What explains the persistence of revolutionary mobilization over five decades? Alpa Shah, a social anthropologist who has carried out long-term ethnographic research in a Maoist guerrilla zone in Jharkhand, has concluded that it is the "relations of intimacy" that have been built between the Maoist organization and the people in its areas of struggle that are crucial to understanding the movement's growth, development, and longevity. Shah holds that "an enormous effort was made to supersede and negate the specificities of caste and class divisions among all the people brought into the revolutionary fold. This involved, in particular, paying great attention to treating lower castes and tribes with respect and dignity as equals". On outreach to ordinary people, she emphasizes "the tone of the voice in which one was spoken to, the way one was greeted, the way one's house was entered, whether one sat on the floor like everyone else or required a chair to be found." She finds that the Maoists are "gentle and kind in everyday interactions.... They did not want special treatment and even insisted on doing things that no villagers would expect of their outside guests—like washing their used plates and cups and helping with household chores". They "treat the villagers as equals, overriding differences of caste. They had built relations of respect and dignity, but equally important, relations of joking and teasing.... [N]ot only was it common practice for high-caste Maoist leaders to eat from the same plate as low castes or for them to make a point of eating beef or rats to undermine quintessential markers of 'untouchability'." Basically such an approach has "enabled the Maoist guerrillas to be accepted by the local people as one of them".

Where, then, is the Indian Maoist movement going? The Indian state wants to sever these "relations of intimacy" of the Maoists with the wretched of the Indian earth, and is aggressively working to wipe out the movement by all available means, fair or foul, even violating with impunity Common Article 3 of the Geneva Conventions and Protocol II, relating to non-international armed conflict. The Maoist movement is, in turn, bent upon overthrowing the Indian state, through a combination of protracted armed struggle, mass mobilization, and strategic alliances with the oppressed nationalities. Neither of these possibilities however, stands a chance of success at this juncture.

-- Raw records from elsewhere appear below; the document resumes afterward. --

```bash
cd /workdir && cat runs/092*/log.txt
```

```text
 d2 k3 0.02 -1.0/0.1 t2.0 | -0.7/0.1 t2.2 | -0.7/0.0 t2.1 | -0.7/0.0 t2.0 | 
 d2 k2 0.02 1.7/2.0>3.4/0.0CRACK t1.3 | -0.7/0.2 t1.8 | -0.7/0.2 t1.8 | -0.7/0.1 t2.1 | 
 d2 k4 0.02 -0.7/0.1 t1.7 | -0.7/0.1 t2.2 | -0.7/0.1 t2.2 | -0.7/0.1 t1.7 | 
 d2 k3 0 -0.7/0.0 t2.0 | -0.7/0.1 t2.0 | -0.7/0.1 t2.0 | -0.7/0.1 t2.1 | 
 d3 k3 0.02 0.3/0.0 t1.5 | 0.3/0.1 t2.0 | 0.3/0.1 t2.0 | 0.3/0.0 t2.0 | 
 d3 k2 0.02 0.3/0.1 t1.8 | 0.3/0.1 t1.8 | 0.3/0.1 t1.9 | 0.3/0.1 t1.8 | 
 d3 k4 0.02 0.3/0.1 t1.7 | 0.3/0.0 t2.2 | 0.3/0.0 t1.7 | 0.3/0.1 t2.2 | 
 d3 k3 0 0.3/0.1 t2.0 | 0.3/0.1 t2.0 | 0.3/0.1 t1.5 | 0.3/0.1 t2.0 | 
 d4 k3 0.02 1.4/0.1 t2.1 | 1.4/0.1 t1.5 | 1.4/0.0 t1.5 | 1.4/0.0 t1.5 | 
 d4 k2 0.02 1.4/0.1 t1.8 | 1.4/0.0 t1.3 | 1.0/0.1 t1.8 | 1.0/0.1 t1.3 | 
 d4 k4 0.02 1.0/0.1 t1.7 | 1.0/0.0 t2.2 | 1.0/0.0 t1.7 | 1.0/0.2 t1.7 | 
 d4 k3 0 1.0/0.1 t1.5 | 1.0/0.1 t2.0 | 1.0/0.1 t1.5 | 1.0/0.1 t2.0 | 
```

In taking on one of the most powerful capitalist states and ruling classes in the global South, the Maoist movement has become increasingly militarized, and the Indian state has in turn been striving to limit the movement's other strategic options, pushing it toward armed confrontation. Consequently, the movement is finding the going more difficult. The absence of "base areas" means that the party's mass-line politics has little chance of being popularly perceived as a superior form of representation to the establishment's discredited and corrupt form of liberal democracy. Nevertheless, there have been calls for "simultaneous uprisings in a wide range of geographic and social settings" in opposition to land grabs, creating great turmoil that might result in a revolutionary upheaval and herald a critical leap forward.